Каждая из перечисленных проблем была бы сама по себе разрешима, но все вместе они выглядят крайне опасными.
Приятно было распределять растущий приток нефтедолларов, но оборотная сторона этого удовольствия – необходимость при дешевеющей нефти забирать обратно розданные «пряники». Уже сейчас видно, какую жесткую критику вызывает повышение пенсионного возраста, а это лишь одна из множества непопулярных мер, которые придется принимать.
Что можно сделать в такой ситуации? Боюсь, что это как раз тот случай, когда легкого решения не существует и приходится выбирать из трудных и очень трудных (примерно как в Греции, где плохо и сохранять бюджетный дефицит, и сокращать госрасходы). Мы сами загнали себя в угол тем, что, во-первых, так и не смогли создать даже базовых условий для развития несырьевой экономики, во-вторых, без всяких оснований поверили в то, что высокие цены на нефть даны нам навсегда и поэтому не очень усердно откладывали деньги «на черный день». В такой ситуации основной водораздел будет проходить между ориентацией на текущую политическую конъюнктуру и ориентацией на долгосрочные задачи экономического развития.
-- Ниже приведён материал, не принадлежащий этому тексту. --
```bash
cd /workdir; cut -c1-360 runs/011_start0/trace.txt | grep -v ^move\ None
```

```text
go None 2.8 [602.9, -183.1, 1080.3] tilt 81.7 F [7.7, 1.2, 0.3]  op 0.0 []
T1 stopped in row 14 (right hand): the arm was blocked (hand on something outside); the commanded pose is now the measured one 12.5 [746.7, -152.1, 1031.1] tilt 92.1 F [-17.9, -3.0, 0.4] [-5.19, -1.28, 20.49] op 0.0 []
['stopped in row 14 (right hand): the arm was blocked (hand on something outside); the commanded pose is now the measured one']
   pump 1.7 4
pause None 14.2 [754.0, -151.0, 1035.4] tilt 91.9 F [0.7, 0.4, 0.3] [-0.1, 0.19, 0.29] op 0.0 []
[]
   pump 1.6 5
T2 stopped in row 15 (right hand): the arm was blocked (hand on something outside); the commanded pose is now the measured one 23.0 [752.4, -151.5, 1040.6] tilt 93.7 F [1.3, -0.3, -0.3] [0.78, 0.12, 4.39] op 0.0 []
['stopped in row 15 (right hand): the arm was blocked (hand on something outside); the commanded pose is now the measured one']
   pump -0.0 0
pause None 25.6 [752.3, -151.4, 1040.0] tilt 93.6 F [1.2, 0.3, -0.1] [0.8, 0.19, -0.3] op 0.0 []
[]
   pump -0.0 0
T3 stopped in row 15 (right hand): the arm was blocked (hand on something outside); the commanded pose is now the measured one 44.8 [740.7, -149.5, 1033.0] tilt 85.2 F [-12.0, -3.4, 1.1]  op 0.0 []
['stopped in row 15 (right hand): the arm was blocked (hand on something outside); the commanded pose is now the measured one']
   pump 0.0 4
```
Первый путь – сведение в бюджете концов с концами, исходя из задачи минимизации электорального ущерба. Признак этого пути – преобладание «разовых» решений, негативные последствия которых проявятся за пределами предстоящих выборов.
Второй путь – очищение бюджета от «балласта», не работающего на долгосрочное развитие, принятого под влиянием лоббистов и скрывающего неэффективность работы крупных компаний и целых секторов. Выбрав этот подход, необходимо устранять потери из-за завышенной стоимости госзакупок, избыточного числа чиновников, расточительного распределения субсидий и т. д. Такой путь труднее, но он дает шанс на то, что наша экономика выйдет из кризиса окрепшей, как это было в 1999 году.